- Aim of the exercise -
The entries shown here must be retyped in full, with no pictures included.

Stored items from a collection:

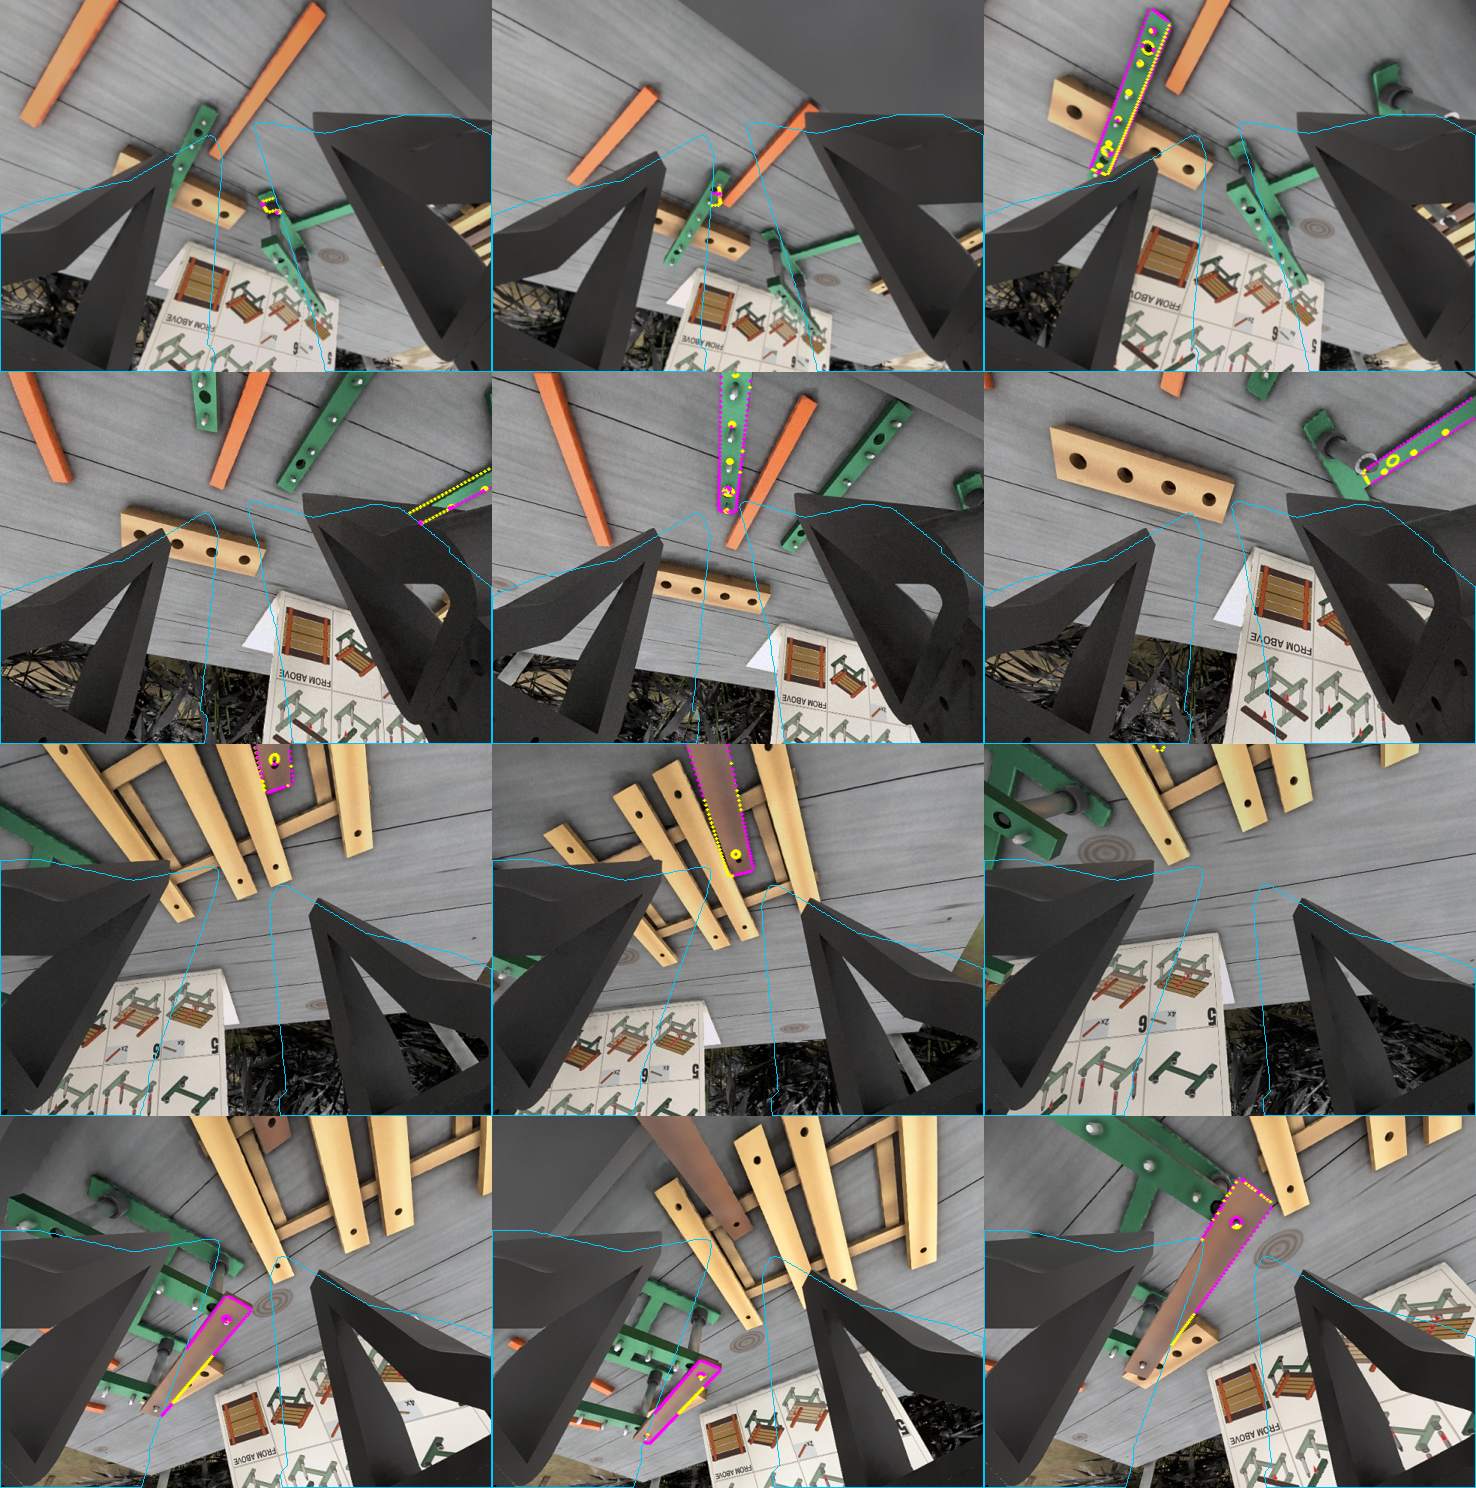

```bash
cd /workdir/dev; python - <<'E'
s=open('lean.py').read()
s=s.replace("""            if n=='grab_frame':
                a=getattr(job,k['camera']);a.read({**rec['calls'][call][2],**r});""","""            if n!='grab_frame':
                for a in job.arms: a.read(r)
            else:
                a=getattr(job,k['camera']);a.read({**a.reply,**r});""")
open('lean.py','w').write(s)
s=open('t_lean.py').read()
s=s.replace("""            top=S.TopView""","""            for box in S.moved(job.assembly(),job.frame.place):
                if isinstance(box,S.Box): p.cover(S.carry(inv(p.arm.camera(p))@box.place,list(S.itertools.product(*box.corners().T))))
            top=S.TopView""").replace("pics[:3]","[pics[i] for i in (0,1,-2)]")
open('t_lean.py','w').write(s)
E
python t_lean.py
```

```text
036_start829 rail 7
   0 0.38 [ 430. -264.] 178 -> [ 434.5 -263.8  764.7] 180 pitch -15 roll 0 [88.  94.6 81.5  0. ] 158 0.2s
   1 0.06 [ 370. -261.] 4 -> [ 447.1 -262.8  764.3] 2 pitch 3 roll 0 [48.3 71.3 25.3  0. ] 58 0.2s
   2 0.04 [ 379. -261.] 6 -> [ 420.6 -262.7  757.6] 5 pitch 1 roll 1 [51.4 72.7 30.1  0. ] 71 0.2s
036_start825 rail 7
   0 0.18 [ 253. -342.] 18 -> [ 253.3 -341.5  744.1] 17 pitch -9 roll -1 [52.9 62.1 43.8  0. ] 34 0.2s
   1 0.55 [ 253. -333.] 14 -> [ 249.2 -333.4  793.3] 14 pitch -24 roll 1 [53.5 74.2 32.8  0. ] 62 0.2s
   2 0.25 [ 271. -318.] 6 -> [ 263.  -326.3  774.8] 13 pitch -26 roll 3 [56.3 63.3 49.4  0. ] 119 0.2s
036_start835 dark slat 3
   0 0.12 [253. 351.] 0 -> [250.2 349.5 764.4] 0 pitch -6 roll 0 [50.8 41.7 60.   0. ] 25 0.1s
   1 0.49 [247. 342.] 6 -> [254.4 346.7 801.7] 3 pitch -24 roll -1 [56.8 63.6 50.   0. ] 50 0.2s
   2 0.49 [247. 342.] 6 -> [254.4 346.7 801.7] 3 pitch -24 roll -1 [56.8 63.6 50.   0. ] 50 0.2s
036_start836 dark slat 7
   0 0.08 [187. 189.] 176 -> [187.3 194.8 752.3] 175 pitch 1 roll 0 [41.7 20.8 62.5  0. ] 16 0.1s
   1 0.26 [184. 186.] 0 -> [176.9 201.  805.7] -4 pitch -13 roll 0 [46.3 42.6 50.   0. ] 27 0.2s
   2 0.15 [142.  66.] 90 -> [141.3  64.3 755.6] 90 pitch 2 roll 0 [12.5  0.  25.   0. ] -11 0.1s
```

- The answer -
```bash
cd /workdir/dev; python - <<'E'
s=open('lean.py').read()
s=s.replace("""            if n=='grab_frame':
                a=getattr(job,k['camera']);a.read({**rec['calls'][call][2],**r});""","""            if n!='grab_frame':
                for a in job.arms: a.read(r)
            else:
                a=getattr(job,k['camera']);a.read({**a.reply,**r});""")
open('lean.py','w').write(s)
s=open('t_lean.py').read()
s=s.replace("""            top=S.TopView""","""            for box in S.moved(job.assembly(),job.frame.place):
                if isinstance(box,S.Box): p.cover(S.carry(inv(p.arm.camera(p))@box.place,list(S.itertools.product(*box.corners().T))))
            top=S.TopView""").replace("pics[:3]","[pics[i] for i in (0,1,-2)]")
open('t_lean.py','w').write(s)
E
python t_lean.py
```

```text
036_start829 rail 7
   0 0.38 [ 430. -264.] 178 -> [ 434.5 -263.8  764.7] 180 pitch -15 roll 0 [88.  94.6 81.5  0. ] 158 0.2s
   1 0.06 [ 370. -261.] 4 -> [ 447.1 -262.8  764.3] 2 pitch 3 roll 0 [48.3 71.3 25.3  0. ] 58 0.2s
   2 0.04 [ 379. -261.] 6 -> [ 420.6 -262.7  757.6] 5 pitch 1 roll 1 [51.4 72.7 30.1  0. ] 71 0.2s
036_start825 rail 7
   0 0.18 [ 253. -342.] 18 -> [ 253.3 -341.5  744.1] 17 pitch -9 roll -1 [52.9 62.1 43.8  0. ] 34 0.2s
   1 0.55 [ 253. -333.] 14 -> [ 249.2 -333.4  793.3] 14 pitch -24 roll 1 [53.5 74.2 32.8  0. ] 62 0.2s
   2 0.25 [ 271. -318.] 6 -> [ 263.  -326.3  774.8] 13 pitch -26 roll 3 [56.3 63.3 49.4  0. ] 119 0.2s
036_start835 dark slat 3
   0 0.12 [253. 351.] 0 -> [250.2 349.5 764.4] 0 pitch -6 roll 0 [50.8 41.7 60.   0. ] 25 0.1s
   1 0.49 [247. 342.] 6 -> [254.4 346.7 801.7] 3 pitch -24 roll -1 [56.8 63.6 50.   0. ] 50 0.2s
   2 0.49 [247. 342.] 6 -> [254.4 346.7 801.7] 3 pitch -24 roll -1 [56.8 63.6 50.   0. ] 50 0.2s
036_start836 dark slat 7
   0 0.08 [187. 189.] 176 -> [187.3 194.8 752.3] 175 pitch 1 roll 0 [41.7 20.8 62.5  0. ] 16 0.1s
   1 0.26 [184. 186.] 0 -> [176.9 201.  805.7] -4 pitch -13 roll 0 [46.3 42.6 50.   0. ] 27 0.2s
   2 0.15 [142.  66.] 90 -> [141.3  64.3 755.6] 90 pitch 2 roll 0 [12.5  0.  25.   0. ] -11 0.1s
```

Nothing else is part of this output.